Der Betreibervertrag: Kernkriterium bei Investitionen in Hotelimmobilien

Hotelimmobilien sind durch eine gewisse Heterogenität geprägt, was nicht nur an der Unterschiedlichkeit der Hotelstandorte, Zimmerzahlen oder Ausstattungen liegt. Vielfältig sind vor allem die Gestaltungsmöglichkeiten, mit denen Immobilieneigentümer und Hotelbetreiber ihre Zusammenarbeit regeln können. Daher hat der Betreibervertrag bei einer Investition in Hotelimmobilien eine besondere Bedeutung: Er entscheidet über die Risikoverteilung zwischen Immobilieneigentümer und Hotelbetreiber.

Der Betreibervertrag eines Hotels ist entscheidend für die grundsätzliche Art der Investition in die Immobilie. In Deutschland sind es nach wie vor im Wesentlichen zwei Vertragsformen, die für Betreiberverträge gewählt werden: der Pachtvertrag oder der Managementvertrag.

Pachtvertrag: Passiv investieren
Der Pachtvertrag steht für das passive Investment in eine Hotelimmobilie. Der Pächter der Hotelimmobilie erzielt dabei Erträge aus dem Hotelbetrieb, insbesondere aus seiner Aktivität als Untervermieter der Hotelzimmer sowie sonstiger Einrichtungen und als Erbringer sonstiger Hoteldienstleistungen. Einen nachhaltigen Investitionserfolg darf der Immobilieninvestor allerdings nur erwarten, wenn der Pachtzins marktüblich ist und bleibt. Der Analyse der marktüblichen Pacht bzw. etwaiger Overrented- oder Underrented-Vertragssituationen kommt insofern eine besondere Bedeutung zu.

Managementvertrag: Aktiv bewirtschaften
Der Managementvertrag dagegen steht für ein aktives Investment: Nicht nur die Immobilie ist aktiv zu bewirtschaften. Vor allem geht es bei der Investition um den operativen Betrieb des Hotels mit allen Chancen und Risiken. Die Managementgesellschaft ist lediglich "Betriebsführer" für den Eigentümer der Immobilie.

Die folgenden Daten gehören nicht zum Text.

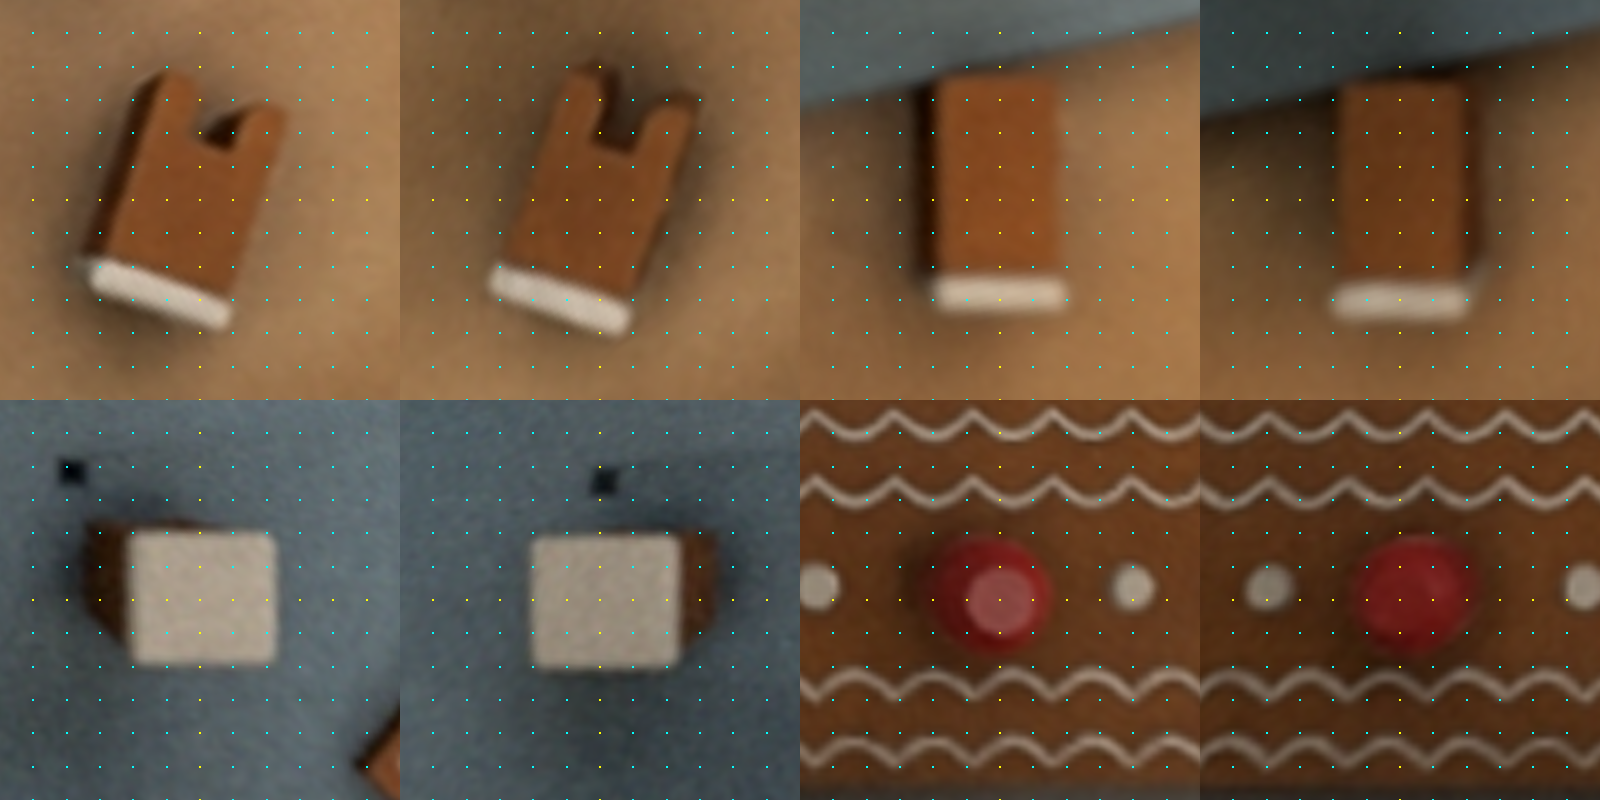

Der Manager erhält in der Regel eine umsatz- und/oder gewinnabhängige Vergütung und trägt kaum wirtschaftliche Risiken, da üblicherweise bis auf wenige Mitglieder der Führungsriege das gesamte Personal vom Eigentümer der Hotelimmobilie angestellt wird.

Hybride Verträge im Kommen
Zwischen Pachtverträgen mit fester Pachthöhe und Managementverträgen mit unmittelbarer Erfolgsabhängigkeit besteht eine Vielzahl an Gestaltungsmöglichkeiten. In der Praxis gewinnen diese zum Teil als "hybride Verträge" bezeichneten Mischformen immer mehr an Bedeutung. Verbreitet sind auch Stufenmodelle, bei denen zwischen Immobilieneigentümer und einer Betreibergesellschaft ein Pachtvertrag abgeschlossen wird, während die Betreibergesellschaft einen Managementvertrag mit einem Markenunternehmen unterhält.